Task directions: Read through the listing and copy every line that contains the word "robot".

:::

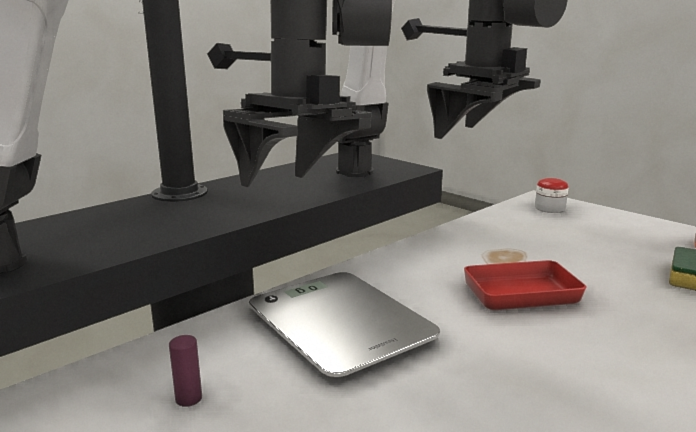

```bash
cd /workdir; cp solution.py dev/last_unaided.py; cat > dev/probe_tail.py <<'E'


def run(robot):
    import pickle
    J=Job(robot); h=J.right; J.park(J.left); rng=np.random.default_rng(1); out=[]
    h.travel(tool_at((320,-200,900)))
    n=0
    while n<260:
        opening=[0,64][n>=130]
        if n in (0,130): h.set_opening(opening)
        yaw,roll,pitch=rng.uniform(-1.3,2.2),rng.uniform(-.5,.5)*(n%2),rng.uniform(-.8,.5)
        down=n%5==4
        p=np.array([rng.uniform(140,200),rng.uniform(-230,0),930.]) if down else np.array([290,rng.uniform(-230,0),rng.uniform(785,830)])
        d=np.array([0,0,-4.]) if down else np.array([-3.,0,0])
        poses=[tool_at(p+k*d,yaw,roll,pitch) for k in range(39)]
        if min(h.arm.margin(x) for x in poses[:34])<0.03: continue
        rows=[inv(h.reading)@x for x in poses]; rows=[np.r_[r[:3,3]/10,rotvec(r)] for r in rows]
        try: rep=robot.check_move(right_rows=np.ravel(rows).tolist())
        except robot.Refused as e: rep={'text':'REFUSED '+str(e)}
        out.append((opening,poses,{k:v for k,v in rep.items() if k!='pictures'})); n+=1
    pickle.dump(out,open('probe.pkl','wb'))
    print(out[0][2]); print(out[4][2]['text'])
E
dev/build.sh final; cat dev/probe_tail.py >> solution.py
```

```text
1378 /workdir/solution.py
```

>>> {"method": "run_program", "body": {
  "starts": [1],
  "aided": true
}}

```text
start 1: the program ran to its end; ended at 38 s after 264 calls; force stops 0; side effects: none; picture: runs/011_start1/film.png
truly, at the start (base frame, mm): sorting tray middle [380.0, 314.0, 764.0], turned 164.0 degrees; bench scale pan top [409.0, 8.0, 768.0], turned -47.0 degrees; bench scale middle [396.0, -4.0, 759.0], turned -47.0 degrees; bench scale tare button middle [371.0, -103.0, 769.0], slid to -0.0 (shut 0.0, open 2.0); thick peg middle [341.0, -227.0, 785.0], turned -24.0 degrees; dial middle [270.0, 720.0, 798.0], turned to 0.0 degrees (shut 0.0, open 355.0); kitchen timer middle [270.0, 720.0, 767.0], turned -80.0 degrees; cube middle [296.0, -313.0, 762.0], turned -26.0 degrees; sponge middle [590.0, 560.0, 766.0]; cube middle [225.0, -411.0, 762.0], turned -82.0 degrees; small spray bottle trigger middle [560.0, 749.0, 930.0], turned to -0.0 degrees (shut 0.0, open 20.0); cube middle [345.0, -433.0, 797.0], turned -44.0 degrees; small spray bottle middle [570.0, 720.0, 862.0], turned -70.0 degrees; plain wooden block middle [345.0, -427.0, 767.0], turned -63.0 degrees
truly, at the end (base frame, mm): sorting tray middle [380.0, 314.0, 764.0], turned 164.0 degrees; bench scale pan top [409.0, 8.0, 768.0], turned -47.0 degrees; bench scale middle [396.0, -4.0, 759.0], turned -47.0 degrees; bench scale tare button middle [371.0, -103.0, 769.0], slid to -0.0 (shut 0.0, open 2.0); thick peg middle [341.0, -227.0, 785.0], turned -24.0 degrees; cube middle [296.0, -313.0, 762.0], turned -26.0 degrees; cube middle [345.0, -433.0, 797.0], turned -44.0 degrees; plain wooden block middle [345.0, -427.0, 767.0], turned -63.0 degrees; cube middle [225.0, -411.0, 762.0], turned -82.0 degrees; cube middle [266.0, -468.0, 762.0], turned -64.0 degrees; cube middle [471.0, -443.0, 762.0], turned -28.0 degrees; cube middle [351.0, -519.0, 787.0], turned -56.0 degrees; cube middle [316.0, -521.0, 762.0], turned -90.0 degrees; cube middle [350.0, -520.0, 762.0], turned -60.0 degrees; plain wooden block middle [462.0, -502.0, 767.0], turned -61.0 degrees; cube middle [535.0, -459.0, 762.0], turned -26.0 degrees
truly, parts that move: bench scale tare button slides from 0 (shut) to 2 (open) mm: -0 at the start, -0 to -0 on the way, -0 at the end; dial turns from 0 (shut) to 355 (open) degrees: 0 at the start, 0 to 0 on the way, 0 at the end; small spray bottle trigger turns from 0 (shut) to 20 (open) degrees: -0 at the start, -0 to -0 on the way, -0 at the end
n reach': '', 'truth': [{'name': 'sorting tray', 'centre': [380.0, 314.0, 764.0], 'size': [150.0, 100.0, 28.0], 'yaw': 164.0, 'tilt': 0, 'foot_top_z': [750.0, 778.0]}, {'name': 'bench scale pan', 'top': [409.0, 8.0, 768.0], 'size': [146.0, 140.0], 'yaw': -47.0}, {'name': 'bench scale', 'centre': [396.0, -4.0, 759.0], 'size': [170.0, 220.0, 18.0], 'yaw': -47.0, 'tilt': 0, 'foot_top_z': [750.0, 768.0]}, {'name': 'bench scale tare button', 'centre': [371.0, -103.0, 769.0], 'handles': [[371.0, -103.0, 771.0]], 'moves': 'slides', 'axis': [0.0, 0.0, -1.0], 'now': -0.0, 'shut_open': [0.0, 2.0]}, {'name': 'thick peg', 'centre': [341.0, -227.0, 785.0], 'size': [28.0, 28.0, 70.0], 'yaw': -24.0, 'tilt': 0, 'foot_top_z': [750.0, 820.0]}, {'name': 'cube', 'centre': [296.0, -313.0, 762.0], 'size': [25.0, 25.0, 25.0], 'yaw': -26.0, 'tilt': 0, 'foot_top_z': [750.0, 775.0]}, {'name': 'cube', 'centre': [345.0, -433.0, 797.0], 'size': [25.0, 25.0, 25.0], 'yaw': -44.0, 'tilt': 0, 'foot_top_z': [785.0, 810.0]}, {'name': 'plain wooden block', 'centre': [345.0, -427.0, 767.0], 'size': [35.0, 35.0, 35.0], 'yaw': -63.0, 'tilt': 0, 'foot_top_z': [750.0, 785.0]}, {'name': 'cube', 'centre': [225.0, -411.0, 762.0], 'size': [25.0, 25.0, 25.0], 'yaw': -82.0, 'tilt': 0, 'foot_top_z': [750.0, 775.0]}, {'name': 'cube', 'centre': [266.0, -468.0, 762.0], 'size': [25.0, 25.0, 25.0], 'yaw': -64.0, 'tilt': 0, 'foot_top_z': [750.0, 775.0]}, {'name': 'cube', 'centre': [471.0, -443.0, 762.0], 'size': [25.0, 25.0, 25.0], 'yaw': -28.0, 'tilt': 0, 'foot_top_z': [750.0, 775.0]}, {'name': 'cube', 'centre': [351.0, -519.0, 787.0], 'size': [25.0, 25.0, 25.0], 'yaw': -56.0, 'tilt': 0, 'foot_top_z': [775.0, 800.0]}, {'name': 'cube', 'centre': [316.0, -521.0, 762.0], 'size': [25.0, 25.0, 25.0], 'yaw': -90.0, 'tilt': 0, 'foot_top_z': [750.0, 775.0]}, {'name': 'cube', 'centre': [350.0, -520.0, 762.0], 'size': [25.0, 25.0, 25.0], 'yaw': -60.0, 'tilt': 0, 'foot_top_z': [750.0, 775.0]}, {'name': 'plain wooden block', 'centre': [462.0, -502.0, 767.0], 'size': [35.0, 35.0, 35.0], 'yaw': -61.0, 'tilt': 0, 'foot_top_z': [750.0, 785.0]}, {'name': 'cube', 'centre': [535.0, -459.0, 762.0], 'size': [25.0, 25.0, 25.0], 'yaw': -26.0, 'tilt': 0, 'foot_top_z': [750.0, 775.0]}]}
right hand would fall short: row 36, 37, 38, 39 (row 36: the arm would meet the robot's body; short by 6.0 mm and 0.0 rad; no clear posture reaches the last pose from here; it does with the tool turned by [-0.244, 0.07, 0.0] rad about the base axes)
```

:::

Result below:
def run(robot):
    J=Job(robot); h=J.right; J.park(J.left); rng=np.random.default_rng(1); out=[]
        try: rep=robot.check_move(right_rows=np.ravel(rows).tolist())
        except robot.Refused as e: rep={'text':'REFUSED '+str(e)}
right hand would fall short: row 36, 37, 38, 39 (row 36: the arm would meet the robot's body; short by 6.0 mm and 0.0 rad; no clear posture reaches the last pose from here; it does with the tool turned by [-0.244, 0.07, 0.0] rad about the base axes)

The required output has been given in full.